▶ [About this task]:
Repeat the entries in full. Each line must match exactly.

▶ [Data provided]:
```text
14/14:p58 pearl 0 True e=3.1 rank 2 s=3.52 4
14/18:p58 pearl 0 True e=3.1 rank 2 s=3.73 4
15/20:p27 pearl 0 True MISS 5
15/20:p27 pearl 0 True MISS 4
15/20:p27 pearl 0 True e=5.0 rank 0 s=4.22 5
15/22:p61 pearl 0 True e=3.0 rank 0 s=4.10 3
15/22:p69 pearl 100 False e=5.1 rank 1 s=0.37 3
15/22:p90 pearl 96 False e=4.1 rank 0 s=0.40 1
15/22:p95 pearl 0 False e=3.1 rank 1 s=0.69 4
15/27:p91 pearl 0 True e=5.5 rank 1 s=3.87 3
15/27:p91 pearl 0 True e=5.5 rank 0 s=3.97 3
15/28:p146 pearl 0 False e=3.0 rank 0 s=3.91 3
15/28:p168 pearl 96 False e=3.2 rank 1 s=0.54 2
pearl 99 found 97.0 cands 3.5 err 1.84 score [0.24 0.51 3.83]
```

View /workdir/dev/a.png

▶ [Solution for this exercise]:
```text
14/14:p58 pearl 0 True e=3.1 rank 2 s=3.52 4
14/18:p58 pearl 0 True e=3.1 rank 2 s=3.73 4
15/20:p27 pearl 0 True MISS 5
15/20:p27 pearl 0 True MISS 4
15/20:p27 pearl 0 True e=5.0 rank 0 s=4.22 5
15/22:p61 pearl 0 True e=3.0 rank 0 s=4.10 3
15/22:p69 pearl 100 False e=5.1 rank 1 s=0.37 3
15/22:p90 pearl 96 False e=4.1 rank 0 s=0.40 1
15/22:p95 pearl 0 False e=3.1 rank 1 s=0.69 4
15/27:p91 pearl 0 True e=5.5 rank 1 s=3.87 3
15/27:p91 pearl 0 True e=5.5 rank 0 s=3.97 3
15/28:p146 pearl 0 False e=3.0 rank 0 s=3.91 3
15/28:p168 pearl 96 False e=3.2 rank 1 s=0.54 2
pearl 99 found 97.0 cands 3.5 err 1.84 score [0.24 0.51 3.83]
```

View /workdir/dev/a.png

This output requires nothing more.